Tobacco

Update on Obama’s Plan to Fund Pre-K with Tobacco Taxes

In April, President Obama announced a proposal to increase the federal cigarette tax by 94 cents per pack and raise all other tobacco tax rates by a similar proportion to fund an expansion of preschool for four year olds. This initiative to expand pre-K education is a part of the President’s 2014 Fiscal Year budget, which includes $75 billion over a 10-year period in new tax revenue from cigarette and tobacco tax rate increases to fund the program.

While Congress has not acted on either the pre-K proposal or the President’s proposed budget, Secretary of Education Arne Duncan has visited or will be traveling to eight states in an effort to promote the program. Recently, Secretary Duncan has traveled to Georgia, Michigan, Minnesota and Virginia with plans to visit Alabama, Kentucky, Missouri and Ohio as well.

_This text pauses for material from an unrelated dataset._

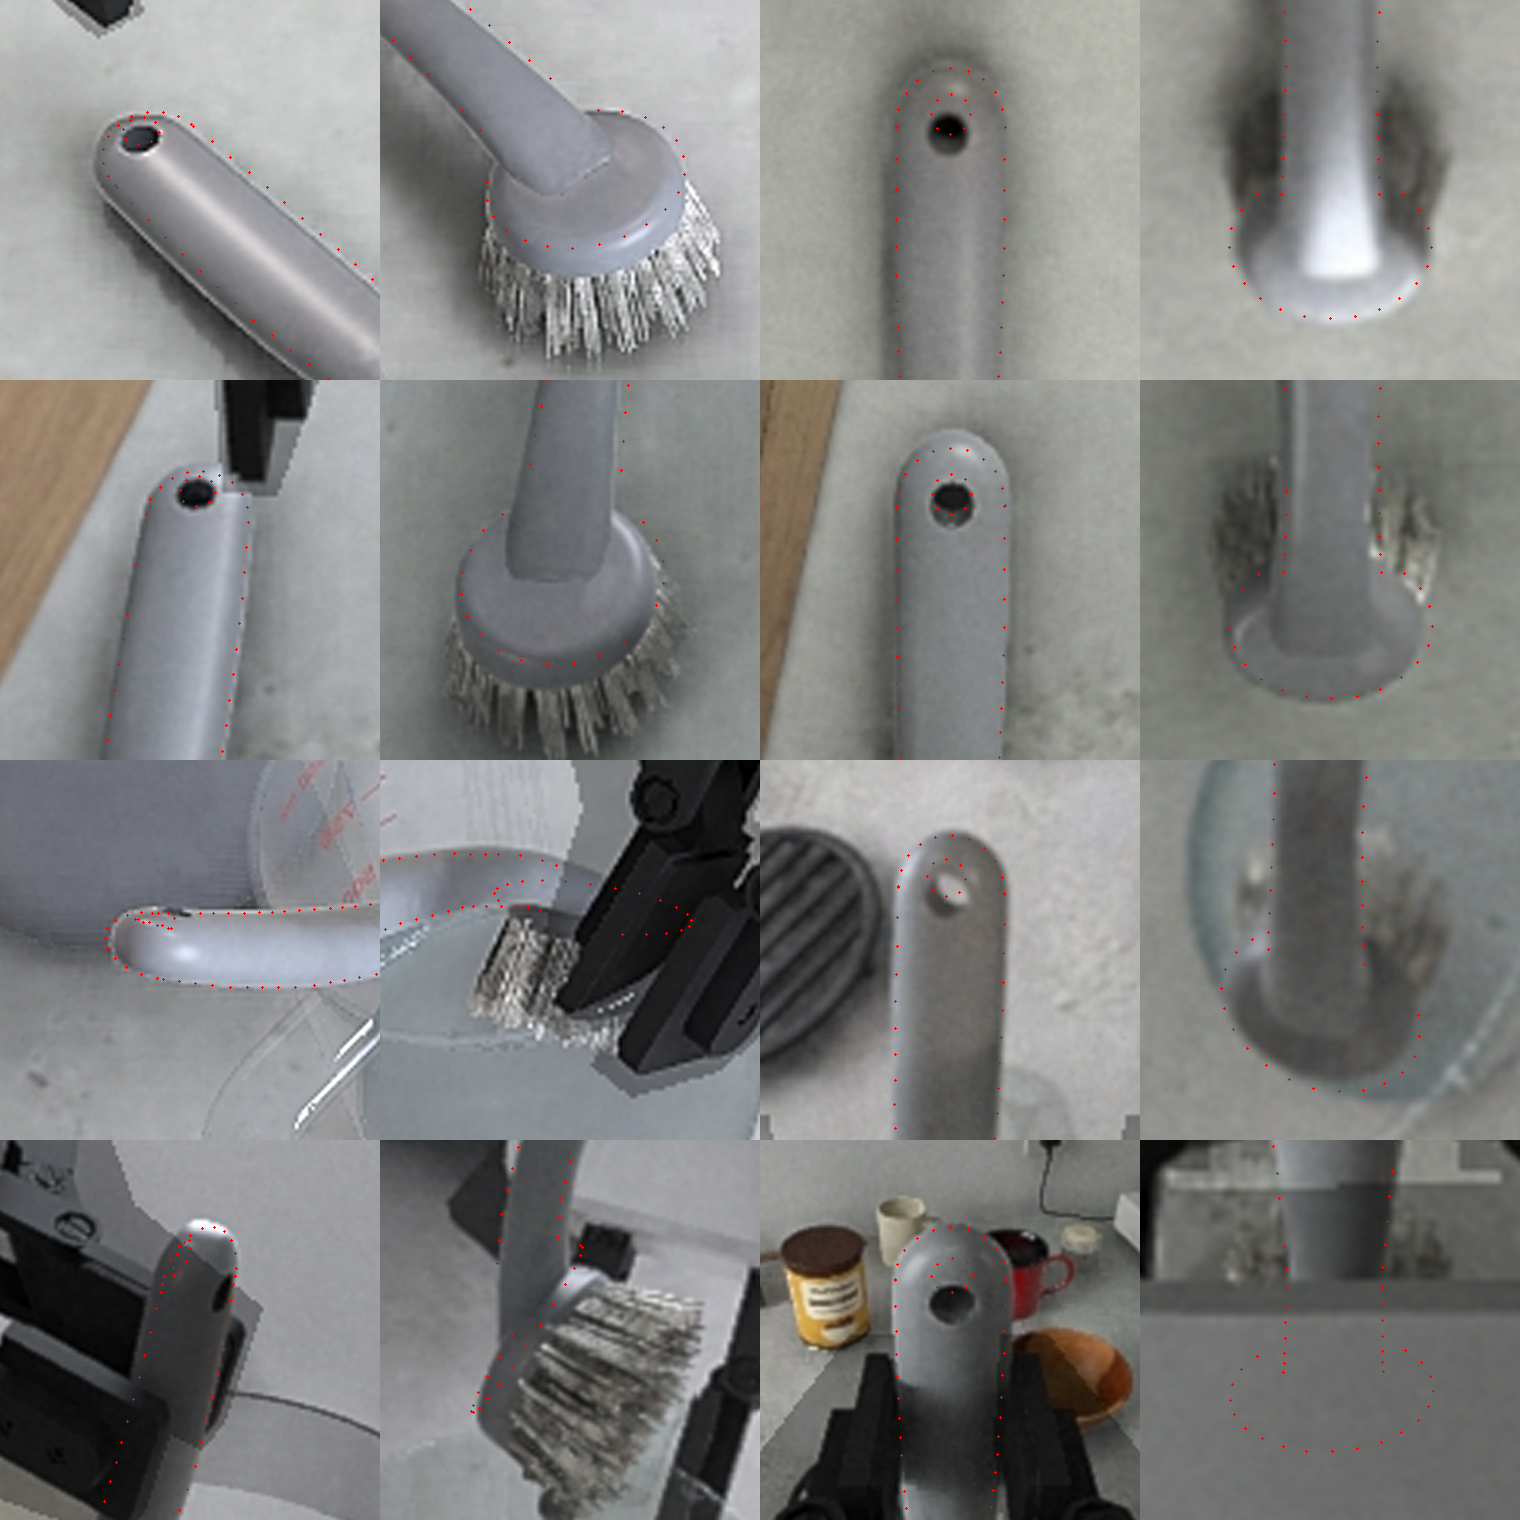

In the U.S. House of Representatives, there is serious opposition to raising the cigarette and tobacco product taxes to fund the pre-K proposal. In a story published in the Washington Post, U.S. Representative John Kline (R-Minn.), who serves as the chairman of the House Committee on Education and the Workforce, is quoted as saying “There is no chance of a tobacco tax to pass.”

NATO is acutely aware that such a large increase in the federal cigarette and tobacco tax rates would have serious negative consequences for tobacco retailers across the country. According to a 2012 Federal Trade Commission report on cigarette sales in 2009 and 2010, cigarette sales declined 10% nationwide in 2009, the year that President Obama signed into law a 62 cents per pack increase in the federal cigarette along with substantial increases in other tobacco product tax rates.  This was followed by another 3% decrease in cigarette sales in 2010. Based on the historical cigarette sales decline in 2009 and 2010, if the President’s proposed cigarette and tobacco tax increases to fund pre-K expansion were enacted into law, even larger declines in cigarette sales could result along with similar reductions in tobacco product sales.

For specialty tobacco stores that sell primarily tobacco and tobacco-related products, a sales decline greater than what occurred in 2009 to 2010 would be destructive to their businesses and result in store closures and employees losing their jobs. For convenience stores that rely on 35 to 40% of their in-store sales from tobacco products, these higher taxes would also spell sales losses and job curtailment. NATO and its retail members have been active in reaching out to U.S. Senators and Representatives to oppose the President’s plan to raise cigarette and tobacco taxes.